Retinoid dan Asam Glikolat: Retinoid topikal, seperti tretinoin, diketahui dapat meningkatkan produksi kolagen dan mengurangi hiperpigmentasi pasca inflamasi yang sering menyertai bekas luka acne. Asam glikolat, sebagai alpha-hydroxy acid (AHA), memiliki sifat keratolitik yang dapat membantu memperbaiki tekstur kulit dan mengurangi tampilan bekas luka atrofi. Kombinasi tretinoin 0.025% dan asam glikolat 12% telah menunjukkan perbaikan pada bekas luka acne. Asam glikolat sendiri dapat digunakan dalam berbagai konsentrasi (20-70%) untuk pengelupasan kimiawi. Meskipun retinoid dan asam glikolat lebih sering digunakan untuk bekas luka atrofi dan hiperpigmentasi, penggunaannya sebagai terapi tambahan dapat dipertimbangkan untuk memperbaiki tekstur dan warna pada luka hipertrofik pasca acne, meskipun efektivitasnya mungkin tidak sekuat terapi lain yang lebih spesifik untuk luka hipertrofik.
Terapi Injeksi Intralesi:
Kortikosteroid (Triamcinolone Acetonide):
Injeksi kortikosteroid intralesi, terutama triamcinolone acetonide (TAC), merupakan salah satu terapi yang paling umum digunakan untuk luka hipertrofik yang tebal, menonjol, dan tidak responsif terhadap terapi topikal. TAC bekerja dengan menekan inflamasi, mengurangi produksi kolagen dan glikosaminoglikan, menghambat pertumbuhan fibroblast, dan meningkatkan degenerasi kolagen.

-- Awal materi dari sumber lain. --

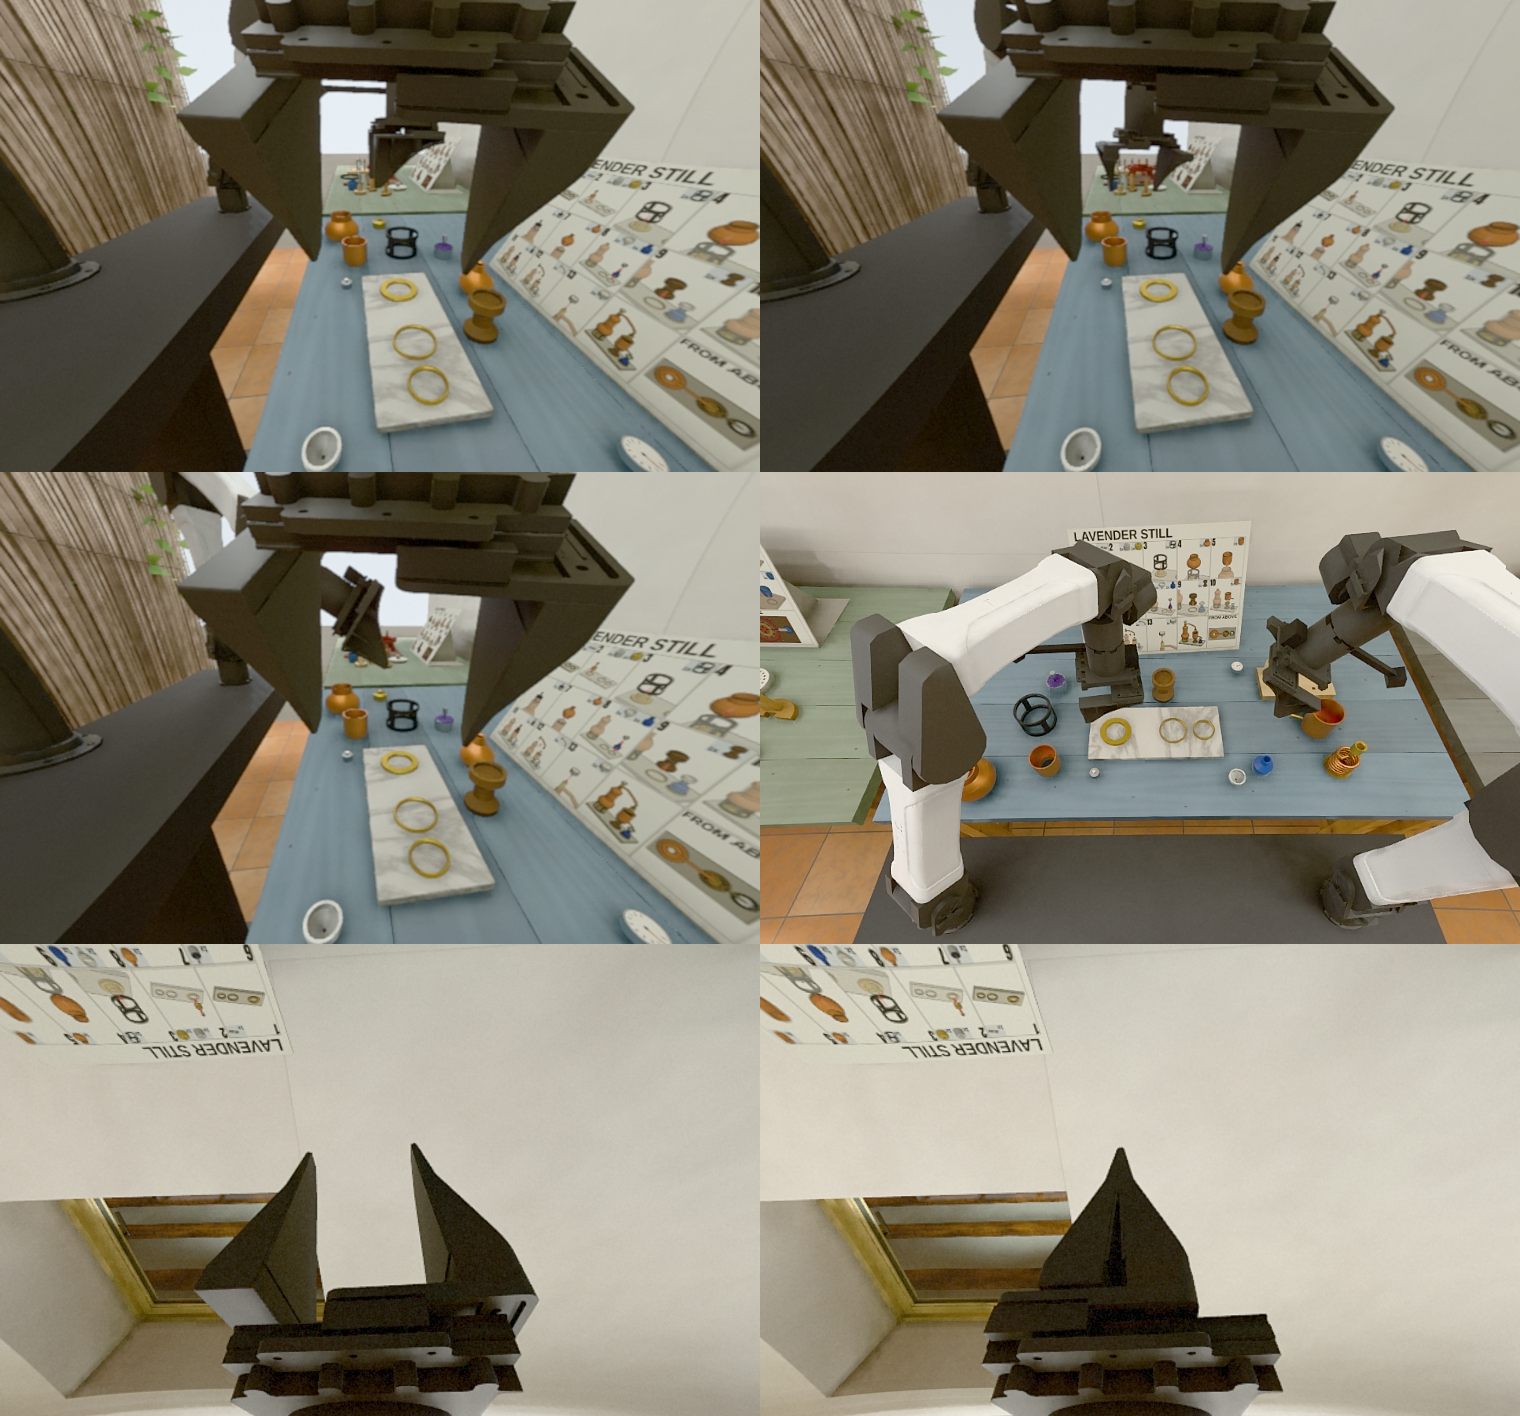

Dosis yang direkomendasikan umumnya berkisar antara 10-40 mg/mL per lesi, dan injeksi dapat diulang setiap 3-4 minggu. Untuk lesi yang lebih kecil atau yang terletak di wajah, dosis yang lebih rendah (2.5-5 mg/mL) lebih disarankan untuk meminimalkan risiko efek samping.
Beberapa studi menunjukkan bahwa dosis 7.5 mg/1 cm² efektif untuk pengobatan keloid. Efek samping yang mungkin terjadi meliputi atrofi kulit, telangiectasia, hipopigmentasi, dan nyeri pada tempat injeksi. Untuk mengurangi nyeri, injeksi sebaiknya didahului dengan aplikasi krim anestesi topikal atau injeksi lidokain lokal.
Penggunaan injeksi kortikosteroid intralesi merupakan pilihan yang kuat untuk penanganan awal luka hipertrofik yang lebih signifikan, namun dosis optimal perlu disesuaikan dengan ukuran dan lokasi lesi, serta potensi efek samping lokal harus dipertimbangkan dengan hati-hati.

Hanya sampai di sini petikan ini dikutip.